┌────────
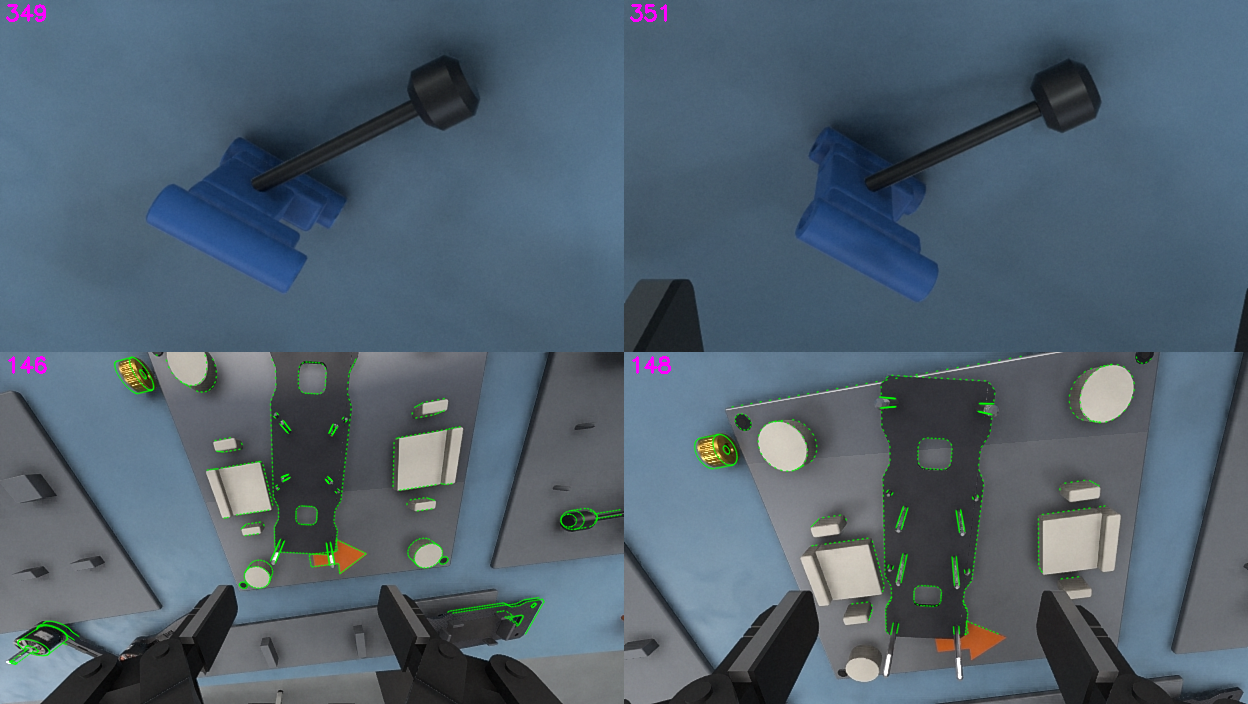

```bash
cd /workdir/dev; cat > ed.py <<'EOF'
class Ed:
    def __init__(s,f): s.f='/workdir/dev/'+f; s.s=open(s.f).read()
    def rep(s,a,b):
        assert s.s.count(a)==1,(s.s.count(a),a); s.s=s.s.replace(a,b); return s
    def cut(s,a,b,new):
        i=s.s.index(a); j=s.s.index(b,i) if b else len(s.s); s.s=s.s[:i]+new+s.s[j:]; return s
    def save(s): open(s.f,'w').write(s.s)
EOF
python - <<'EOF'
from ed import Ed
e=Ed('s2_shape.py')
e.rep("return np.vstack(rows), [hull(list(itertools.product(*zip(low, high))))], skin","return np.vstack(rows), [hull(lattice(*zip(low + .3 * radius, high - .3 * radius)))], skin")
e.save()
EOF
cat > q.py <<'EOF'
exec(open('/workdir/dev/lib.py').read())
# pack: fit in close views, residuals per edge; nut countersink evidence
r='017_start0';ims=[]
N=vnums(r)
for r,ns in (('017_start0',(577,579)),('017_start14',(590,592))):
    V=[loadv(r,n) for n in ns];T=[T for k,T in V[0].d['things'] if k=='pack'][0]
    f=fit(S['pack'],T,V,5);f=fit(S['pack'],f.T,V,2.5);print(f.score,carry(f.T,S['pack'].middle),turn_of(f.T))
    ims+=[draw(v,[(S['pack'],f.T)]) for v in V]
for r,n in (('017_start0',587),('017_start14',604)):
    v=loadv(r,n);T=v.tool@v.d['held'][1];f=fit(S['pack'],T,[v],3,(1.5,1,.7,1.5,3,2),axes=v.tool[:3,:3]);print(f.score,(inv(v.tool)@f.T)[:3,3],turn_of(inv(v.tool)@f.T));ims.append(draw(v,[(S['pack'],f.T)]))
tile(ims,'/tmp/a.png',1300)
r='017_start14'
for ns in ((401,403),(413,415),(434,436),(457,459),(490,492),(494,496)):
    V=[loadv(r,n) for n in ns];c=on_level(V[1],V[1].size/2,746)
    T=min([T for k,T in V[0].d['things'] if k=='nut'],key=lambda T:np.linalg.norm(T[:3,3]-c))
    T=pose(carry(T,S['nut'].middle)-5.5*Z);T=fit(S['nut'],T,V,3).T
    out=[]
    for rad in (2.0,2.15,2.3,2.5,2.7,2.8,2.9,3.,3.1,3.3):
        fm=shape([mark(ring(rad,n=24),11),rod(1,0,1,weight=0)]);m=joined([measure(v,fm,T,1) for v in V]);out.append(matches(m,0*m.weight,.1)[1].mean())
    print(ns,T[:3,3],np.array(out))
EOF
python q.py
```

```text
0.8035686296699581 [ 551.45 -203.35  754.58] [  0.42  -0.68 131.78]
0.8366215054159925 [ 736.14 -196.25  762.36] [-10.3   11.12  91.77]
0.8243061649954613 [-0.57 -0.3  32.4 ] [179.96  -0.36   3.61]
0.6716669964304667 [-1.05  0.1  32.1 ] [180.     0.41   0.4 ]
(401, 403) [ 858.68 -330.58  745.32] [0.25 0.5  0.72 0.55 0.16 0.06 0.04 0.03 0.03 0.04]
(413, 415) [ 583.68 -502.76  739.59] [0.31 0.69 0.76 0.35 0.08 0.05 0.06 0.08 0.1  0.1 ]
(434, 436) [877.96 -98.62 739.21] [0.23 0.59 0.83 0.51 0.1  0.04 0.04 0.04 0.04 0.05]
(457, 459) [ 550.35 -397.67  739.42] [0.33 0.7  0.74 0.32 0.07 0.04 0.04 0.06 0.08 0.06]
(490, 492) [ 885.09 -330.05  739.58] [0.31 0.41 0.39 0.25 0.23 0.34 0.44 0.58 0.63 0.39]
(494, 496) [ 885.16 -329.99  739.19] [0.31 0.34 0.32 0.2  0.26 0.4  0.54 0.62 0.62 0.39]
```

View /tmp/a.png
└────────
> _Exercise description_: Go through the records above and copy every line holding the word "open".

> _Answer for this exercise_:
    def __init__(s,f): s.f='/workdir/dev/'+f; s.s=open(s.f).read()
    def save(s): open(s.f,'w').write(s.s)
exec(open('/workdir/dev/lib.py').read())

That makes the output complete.